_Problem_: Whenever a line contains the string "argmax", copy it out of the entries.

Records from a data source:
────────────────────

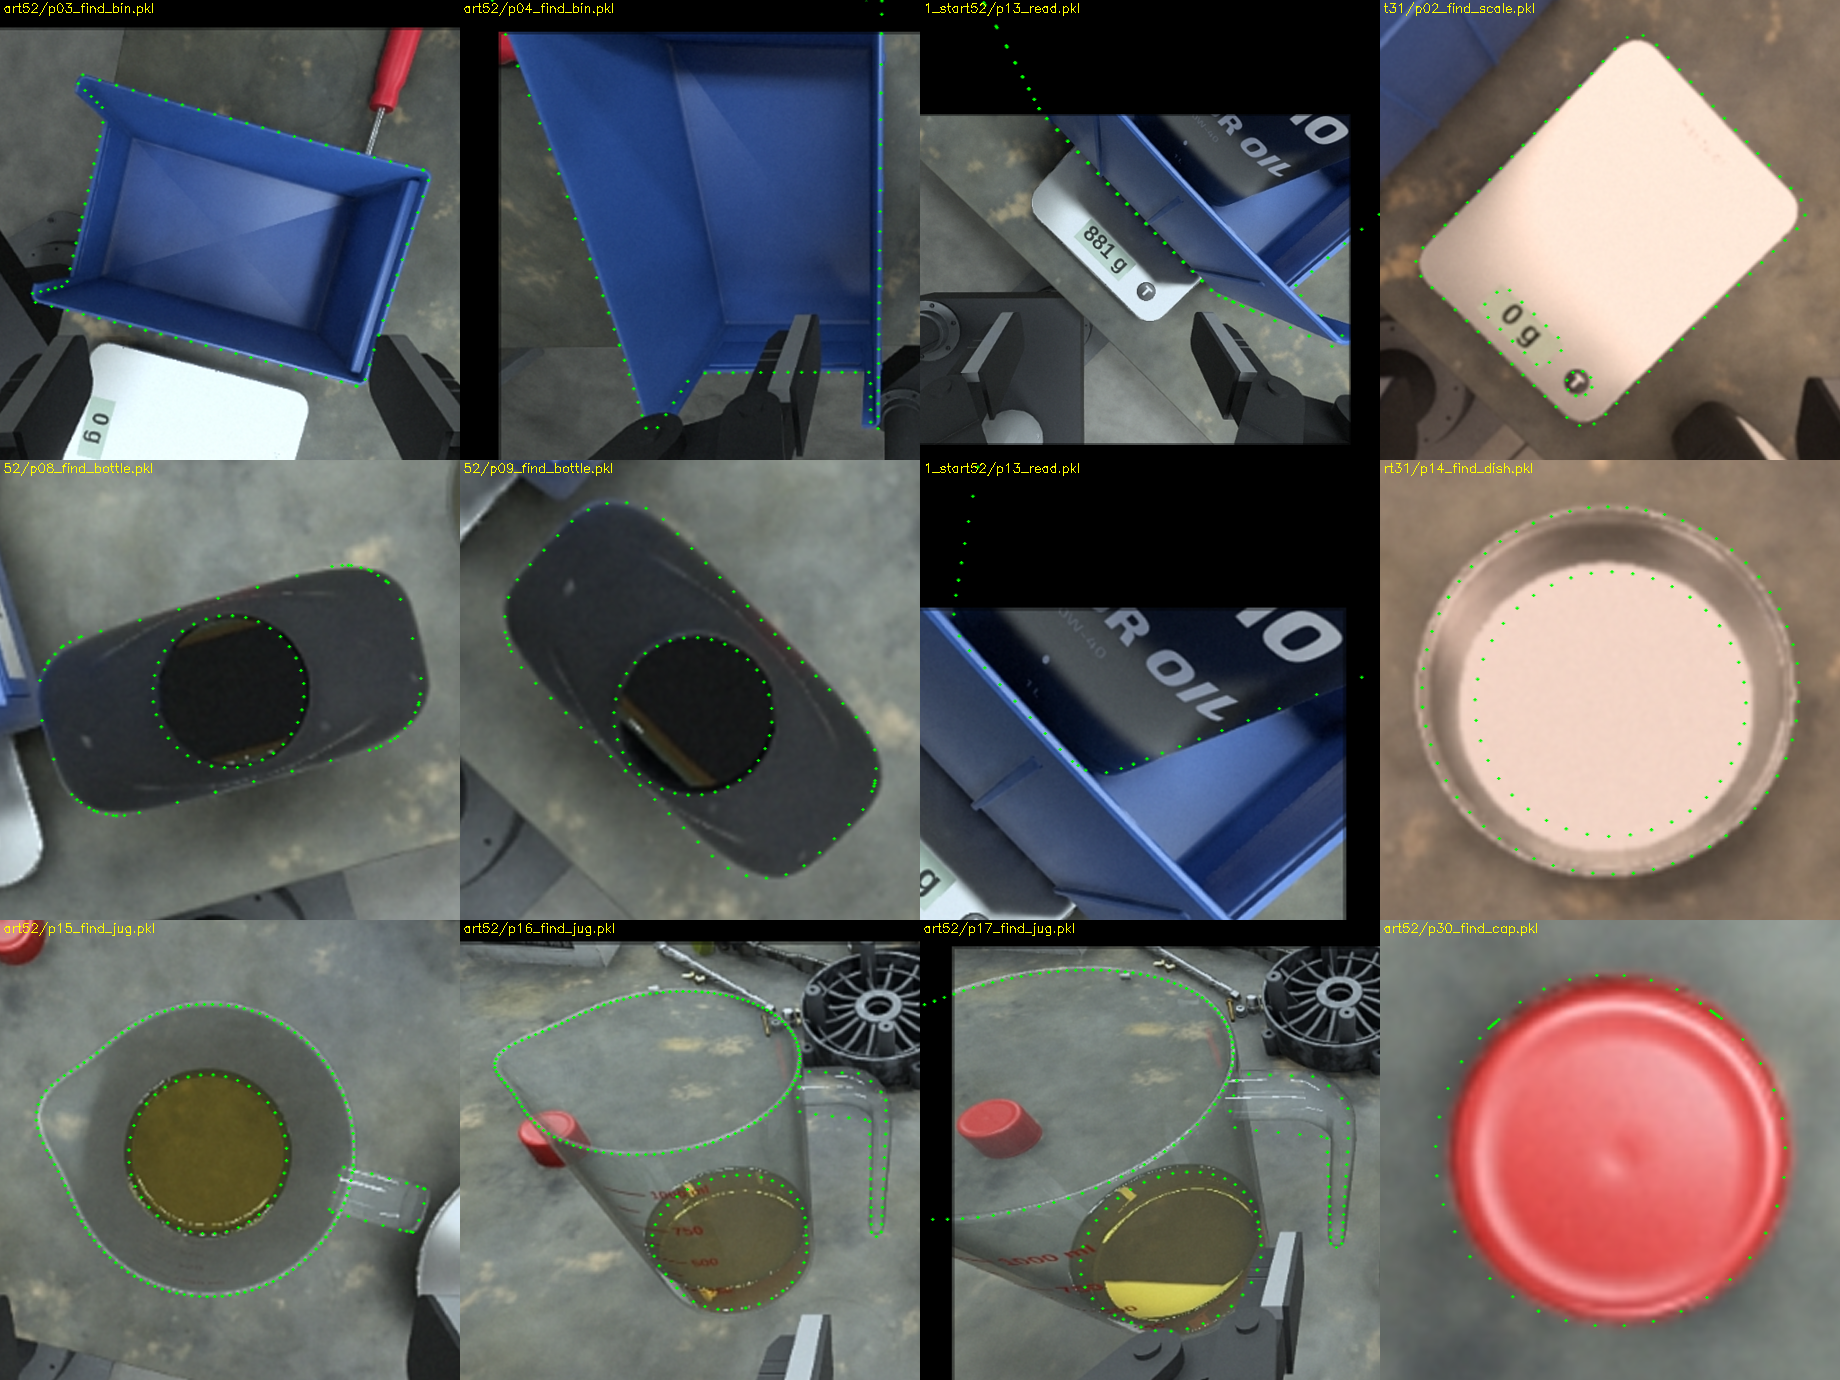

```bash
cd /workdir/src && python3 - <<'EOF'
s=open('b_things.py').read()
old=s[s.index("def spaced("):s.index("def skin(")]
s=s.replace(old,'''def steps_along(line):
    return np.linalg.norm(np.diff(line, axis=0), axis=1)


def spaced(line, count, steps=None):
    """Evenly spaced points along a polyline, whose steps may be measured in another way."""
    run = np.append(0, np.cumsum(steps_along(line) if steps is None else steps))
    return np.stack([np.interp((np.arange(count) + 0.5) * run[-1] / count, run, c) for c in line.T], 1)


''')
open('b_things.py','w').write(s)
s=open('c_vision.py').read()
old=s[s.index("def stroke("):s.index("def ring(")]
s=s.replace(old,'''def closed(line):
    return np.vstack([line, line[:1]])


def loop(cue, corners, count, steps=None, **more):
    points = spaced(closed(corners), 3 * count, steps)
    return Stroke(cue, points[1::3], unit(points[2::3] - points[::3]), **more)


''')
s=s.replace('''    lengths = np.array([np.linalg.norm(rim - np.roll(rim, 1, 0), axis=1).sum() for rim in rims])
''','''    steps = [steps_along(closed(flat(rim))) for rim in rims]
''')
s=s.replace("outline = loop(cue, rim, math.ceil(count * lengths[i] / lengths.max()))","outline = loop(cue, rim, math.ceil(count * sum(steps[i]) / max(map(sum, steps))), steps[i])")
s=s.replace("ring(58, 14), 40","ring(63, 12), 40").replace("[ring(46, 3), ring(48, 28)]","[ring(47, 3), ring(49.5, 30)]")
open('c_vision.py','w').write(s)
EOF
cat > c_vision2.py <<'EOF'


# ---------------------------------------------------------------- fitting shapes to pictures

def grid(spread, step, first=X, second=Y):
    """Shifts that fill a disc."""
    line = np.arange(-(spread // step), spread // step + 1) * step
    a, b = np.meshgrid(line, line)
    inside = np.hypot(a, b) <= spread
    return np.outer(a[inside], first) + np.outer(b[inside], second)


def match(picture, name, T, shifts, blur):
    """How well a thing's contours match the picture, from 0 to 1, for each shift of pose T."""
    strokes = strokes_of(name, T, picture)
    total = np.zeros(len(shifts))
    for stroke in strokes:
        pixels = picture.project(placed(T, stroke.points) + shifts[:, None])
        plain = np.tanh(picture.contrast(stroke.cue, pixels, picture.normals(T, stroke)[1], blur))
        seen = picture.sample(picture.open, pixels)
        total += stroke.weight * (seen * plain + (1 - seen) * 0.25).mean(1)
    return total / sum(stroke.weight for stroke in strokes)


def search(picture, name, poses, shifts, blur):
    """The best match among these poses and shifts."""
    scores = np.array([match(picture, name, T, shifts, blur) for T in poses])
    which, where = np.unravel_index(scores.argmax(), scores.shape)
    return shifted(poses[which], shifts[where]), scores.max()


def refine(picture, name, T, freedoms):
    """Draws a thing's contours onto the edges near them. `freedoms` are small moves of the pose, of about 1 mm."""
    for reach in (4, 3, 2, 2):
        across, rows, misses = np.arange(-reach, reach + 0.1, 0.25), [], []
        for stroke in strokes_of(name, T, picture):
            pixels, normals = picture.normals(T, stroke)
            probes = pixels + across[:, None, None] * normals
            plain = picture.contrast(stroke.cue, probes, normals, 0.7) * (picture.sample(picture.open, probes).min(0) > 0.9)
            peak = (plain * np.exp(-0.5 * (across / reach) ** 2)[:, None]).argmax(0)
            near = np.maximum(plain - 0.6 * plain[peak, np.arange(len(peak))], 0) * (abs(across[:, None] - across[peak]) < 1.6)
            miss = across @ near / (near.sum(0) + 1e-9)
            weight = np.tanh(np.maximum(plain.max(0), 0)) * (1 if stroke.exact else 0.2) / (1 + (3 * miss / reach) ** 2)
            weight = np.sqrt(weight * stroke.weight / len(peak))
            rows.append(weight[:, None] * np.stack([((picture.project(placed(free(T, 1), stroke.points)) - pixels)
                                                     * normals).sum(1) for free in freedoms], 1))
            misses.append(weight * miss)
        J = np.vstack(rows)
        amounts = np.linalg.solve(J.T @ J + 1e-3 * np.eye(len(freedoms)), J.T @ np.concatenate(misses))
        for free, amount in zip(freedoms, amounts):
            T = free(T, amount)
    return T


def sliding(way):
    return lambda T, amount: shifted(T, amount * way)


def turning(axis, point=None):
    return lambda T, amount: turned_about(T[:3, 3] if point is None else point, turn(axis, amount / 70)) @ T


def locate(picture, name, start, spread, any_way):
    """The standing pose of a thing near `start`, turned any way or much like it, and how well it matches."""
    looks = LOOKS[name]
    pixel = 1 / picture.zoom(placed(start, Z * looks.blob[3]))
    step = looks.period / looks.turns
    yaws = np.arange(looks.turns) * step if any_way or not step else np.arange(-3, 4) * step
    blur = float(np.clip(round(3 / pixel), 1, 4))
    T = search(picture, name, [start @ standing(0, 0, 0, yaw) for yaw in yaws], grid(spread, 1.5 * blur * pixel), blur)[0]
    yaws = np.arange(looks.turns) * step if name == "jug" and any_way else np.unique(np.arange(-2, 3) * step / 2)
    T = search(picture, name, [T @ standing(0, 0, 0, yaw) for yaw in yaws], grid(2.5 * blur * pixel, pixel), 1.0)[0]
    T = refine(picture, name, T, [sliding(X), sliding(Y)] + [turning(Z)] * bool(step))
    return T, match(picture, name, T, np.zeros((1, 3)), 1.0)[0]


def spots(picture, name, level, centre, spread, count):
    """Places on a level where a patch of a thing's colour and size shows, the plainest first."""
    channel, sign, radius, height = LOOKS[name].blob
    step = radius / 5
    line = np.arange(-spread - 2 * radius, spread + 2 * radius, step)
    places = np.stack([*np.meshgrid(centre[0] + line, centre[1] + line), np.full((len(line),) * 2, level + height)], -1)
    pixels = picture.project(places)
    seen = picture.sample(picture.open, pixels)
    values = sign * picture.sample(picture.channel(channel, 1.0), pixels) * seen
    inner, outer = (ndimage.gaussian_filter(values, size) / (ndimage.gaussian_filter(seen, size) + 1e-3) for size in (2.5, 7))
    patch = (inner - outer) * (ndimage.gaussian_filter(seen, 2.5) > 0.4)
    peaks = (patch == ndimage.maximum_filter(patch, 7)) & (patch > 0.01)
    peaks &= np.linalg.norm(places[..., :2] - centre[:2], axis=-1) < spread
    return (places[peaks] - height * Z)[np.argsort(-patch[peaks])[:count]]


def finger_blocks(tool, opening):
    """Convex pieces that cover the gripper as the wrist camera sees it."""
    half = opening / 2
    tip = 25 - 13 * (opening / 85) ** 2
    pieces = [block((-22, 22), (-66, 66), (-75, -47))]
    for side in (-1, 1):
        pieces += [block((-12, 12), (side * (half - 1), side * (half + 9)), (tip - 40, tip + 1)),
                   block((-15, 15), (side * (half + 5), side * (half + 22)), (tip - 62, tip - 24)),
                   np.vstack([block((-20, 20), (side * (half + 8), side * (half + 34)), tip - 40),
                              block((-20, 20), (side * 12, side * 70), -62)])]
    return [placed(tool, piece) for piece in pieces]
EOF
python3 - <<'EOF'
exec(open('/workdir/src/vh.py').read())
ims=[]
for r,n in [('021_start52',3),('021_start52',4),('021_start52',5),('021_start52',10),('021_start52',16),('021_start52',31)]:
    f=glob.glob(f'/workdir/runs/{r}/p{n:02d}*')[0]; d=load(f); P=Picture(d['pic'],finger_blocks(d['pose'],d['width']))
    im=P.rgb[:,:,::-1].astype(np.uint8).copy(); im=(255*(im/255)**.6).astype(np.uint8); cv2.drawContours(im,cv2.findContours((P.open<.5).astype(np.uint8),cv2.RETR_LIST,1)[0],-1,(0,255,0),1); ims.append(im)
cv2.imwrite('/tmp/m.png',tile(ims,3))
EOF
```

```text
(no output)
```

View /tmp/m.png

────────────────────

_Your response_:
    which, where = np.unravel_index(scores.argmax(), scores.shape)
            peak = (plain * np.exp(-0.5 * (across / reach) ** 2)[:, None]).argmax(0)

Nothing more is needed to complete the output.